I critici di un rapido ritiro prima che i talebani soddisfino le condizioni di un recente accordo di pace temono che qualsiasi tentativo di ritirare tutte le truppe americane entro la fine dell’anno potrebbe potenzialmente provocare morti sul campo. Citando la recente escalation di violenza in tutto il Paese, temono che i talebani possano riuscire a conquistare più territorio, soprattutto nel sud, centro storico del potere del gruppo.

“È irresponsabile fare della riduzione delle truppe il tuo intero obiettivo politico”, ha detto Evelyn N. Farkas, un ex vice segretario aggiunto alla difesa. “Se ti ritiri in modo irresponsabile, metti a rischio obiettivi strategici e vite militari”.

Critici di un punto di ritiro accelerato alle sfide logistiche della strategia. Diversi funzionari attuali ed ex del Pentagono hanno notato che un ritiro entro due mesi – che sembra essere l’obiettivo di Trump – sarebbe una sfida, data la quantità di equipaggiamento militare che dovrebbe essere spedito per evitare di diventare bottino per i talebani.

“Quelli al Pentagono useranno l’argomento logistico per rallentare”, ha detto Dan Caldwell, un consigliere senior di Concerned Veterans for America, un gruppo che ha fortemente influenzato le politiche dei veterani sotto Trump. “Le persone hanno camminato lentamente su questo e hanno cercato di inscatolare il presidente e questo probabilmente ha sconvolto il presidente e non gli ha fatto affezionare il segretario Esper.”

Nell’ultimo anno, l’organizzazione ha speso oltre 3 milioni di dollari in pubblicità a sostegno del ritiro dell’Afghanistan. Anche personalità conservatrici dei media, tra cui Tucker Carlson, hanno sostenuto il prelievo.

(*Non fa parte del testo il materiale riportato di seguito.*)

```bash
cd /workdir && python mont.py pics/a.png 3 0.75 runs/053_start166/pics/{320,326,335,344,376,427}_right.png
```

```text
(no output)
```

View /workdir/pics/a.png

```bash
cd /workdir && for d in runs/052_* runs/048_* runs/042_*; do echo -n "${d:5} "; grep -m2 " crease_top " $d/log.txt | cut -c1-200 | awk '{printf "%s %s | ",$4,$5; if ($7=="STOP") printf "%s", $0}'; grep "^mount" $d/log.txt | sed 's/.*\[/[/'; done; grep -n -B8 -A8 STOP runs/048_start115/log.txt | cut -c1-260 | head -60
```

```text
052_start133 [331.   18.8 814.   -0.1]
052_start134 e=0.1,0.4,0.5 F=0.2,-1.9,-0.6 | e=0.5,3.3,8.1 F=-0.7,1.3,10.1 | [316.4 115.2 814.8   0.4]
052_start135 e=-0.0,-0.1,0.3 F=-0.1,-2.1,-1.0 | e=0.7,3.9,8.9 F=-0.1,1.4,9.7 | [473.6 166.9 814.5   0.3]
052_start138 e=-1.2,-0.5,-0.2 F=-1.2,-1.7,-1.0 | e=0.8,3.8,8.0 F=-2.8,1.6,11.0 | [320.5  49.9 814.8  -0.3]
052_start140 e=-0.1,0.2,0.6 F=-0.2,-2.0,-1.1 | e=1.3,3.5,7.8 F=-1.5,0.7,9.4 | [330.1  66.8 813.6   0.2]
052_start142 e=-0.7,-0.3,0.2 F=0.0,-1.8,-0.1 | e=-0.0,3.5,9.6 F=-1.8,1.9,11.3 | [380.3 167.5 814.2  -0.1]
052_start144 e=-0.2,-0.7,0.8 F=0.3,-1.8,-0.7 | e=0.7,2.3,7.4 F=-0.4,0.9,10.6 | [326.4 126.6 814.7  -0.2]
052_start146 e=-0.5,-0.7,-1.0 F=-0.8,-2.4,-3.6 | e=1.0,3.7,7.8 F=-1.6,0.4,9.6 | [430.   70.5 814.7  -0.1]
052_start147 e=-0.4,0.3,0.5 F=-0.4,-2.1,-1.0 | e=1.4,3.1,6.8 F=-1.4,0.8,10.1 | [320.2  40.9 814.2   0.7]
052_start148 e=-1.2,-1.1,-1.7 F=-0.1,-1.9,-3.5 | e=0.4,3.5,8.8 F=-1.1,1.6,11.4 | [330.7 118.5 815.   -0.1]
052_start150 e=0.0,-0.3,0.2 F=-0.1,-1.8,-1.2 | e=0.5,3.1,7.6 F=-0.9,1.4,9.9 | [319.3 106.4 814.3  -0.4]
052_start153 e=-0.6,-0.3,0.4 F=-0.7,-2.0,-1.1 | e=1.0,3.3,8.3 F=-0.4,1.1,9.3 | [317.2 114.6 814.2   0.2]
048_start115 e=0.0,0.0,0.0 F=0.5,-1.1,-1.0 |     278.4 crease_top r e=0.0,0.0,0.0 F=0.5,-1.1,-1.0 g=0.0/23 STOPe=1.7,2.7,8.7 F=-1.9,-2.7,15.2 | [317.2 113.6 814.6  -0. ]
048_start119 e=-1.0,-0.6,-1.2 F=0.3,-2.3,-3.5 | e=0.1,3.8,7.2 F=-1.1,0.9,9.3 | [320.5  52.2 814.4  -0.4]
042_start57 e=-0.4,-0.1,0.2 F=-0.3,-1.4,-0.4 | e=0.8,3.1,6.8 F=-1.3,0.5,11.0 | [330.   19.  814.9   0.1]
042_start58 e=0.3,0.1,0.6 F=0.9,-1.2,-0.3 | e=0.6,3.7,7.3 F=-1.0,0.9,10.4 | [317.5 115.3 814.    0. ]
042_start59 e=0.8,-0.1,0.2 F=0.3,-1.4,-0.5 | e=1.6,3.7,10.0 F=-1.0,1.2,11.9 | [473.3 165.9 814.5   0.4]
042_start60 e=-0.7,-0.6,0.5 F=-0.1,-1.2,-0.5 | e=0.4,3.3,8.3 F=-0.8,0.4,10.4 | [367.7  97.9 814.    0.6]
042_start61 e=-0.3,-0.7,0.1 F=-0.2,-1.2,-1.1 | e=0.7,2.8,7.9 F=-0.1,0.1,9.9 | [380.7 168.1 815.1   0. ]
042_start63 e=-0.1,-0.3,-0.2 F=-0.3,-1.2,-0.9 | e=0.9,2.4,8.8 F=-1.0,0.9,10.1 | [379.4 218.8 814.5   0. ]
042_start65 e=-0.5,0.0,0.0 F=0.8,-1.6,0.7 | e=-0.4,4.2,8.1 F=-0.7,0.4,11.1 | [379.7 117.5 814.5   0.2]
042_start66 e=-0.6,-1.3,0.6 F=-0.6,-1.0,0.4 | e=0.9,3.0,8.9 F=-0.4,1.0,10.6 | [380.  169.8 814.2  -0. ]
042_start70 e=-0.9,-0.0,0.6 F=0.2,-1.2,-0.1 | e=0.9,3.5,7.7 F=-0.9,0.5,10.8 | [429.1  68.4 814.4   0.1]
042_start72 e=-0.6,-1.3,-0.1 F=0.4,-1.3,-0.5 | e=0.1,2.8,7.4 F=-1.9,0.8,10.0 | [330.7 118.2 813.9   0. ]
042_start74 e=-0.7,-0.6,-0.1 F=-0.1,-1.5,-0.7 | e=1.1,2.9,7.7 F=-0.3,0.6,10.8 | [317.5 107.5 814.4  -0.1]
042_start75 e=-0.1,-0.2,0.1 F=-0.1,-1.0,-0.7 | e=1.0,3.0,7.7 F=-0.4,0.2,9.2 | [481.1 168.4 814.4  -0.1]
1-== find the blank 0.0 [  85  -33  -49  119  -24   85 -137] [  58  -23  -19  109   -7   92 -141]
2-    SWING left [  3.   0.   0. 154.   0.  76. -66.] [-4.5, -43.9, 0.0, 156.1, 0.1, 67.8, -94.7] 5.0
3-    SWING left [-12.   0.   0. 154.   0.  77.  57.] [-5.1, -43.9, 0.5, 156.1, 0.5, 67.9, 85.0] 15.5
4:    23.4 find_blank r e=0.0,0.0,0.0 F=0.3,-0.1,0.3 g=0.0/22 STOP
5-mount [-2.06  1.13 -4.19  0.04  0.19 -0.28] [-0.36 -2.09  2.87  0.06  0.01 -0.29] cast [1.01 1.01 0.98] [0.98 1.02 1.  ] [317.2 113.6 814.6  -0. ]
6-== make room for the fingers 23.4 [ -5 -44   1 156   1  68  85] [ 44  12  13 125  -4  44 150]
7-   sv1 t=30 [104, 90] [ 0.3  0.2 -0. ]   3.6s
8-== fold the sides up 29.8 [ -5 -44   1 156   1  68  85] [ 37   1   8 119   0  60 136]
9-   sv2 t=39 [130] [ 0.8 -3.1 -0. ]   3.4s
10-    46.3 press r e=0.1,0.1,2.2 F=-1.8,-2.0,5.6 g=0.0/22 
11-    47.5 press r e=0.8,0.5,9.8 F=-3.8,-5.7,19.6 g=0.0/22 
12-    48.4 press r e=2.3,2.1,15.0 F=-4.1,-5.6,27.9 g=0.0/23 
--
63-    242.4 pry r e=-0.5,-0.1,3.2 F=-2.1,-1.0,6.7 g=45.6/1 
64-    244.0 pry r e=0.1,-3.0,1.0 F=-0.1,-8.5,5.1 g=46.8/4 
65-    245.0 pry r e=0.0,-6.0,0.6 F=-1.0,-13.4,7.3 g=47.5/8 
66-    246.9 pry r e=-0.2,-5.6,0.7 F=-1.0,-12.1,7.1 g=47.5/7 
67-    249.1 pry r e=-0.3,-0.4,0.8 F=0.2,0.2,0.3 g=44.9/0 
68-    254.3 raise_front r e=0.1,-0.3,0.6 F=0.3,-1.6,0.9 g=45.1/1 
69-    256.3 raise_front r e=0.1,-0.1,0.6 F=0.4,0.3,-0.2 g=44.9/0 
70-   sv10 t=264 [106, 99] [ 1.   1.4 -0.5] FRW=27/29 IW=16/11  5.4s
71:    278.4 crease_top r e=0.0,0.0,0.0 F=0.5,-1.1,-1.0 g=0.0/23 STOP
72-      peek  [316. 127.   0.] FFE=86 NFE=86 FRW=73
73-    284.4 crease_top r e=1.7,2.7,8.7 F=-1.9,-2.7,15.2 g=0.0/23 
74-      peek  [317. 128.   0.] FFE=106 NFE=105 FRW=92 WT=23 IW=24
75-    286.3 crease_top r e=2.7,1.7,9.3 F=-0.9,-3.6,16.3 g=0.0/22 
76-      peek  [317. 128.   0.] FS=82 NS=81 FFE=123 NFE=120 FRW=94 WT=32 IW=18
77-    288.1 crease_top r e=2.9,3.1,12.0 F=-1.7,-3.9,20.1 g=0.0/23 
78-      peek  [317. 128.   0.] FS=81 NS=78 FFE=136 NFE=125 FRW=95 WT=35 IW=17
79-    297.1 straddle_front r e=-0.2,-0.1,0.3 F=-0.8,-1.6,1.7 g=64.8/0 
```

Se il signor Trump annuncia effettivamente un piano accelerato, “stiamo andando alla grande”, ha detto il signor Caldwell.

Ovviamente con Trump, le intenzioni fortemente espresse riguardo alle truppe spesso non si realizzano.

Dopo aver annunciato un ritiro completo delle truppe dalla Siria alla fine del 2018 – e abbandonando gli alleati curdi, per i quali lui è stato ampiamente criticato – lui ha deciso di andarsene diverse centinaia di soldati in Siria.

Ha anche detto agli assistenti che voleva ridurre notevolmente le 700 truppe americane in Somalia – la maggior parte delle quali forze per le operazioni speciali – e finora non è andato da nessuna parte.

Il signor Ruger ha detto che la pressione rimarrà quando il signor Biden entrerà in carica.

“Indipendentemente da chi sia il presidente, sosterremo buone politiche”, ha detto. “Uscire dall’Afghanistan è una buona politica.”

Thomas Gibbons-Neff ha contribuito a riportare da Kabul.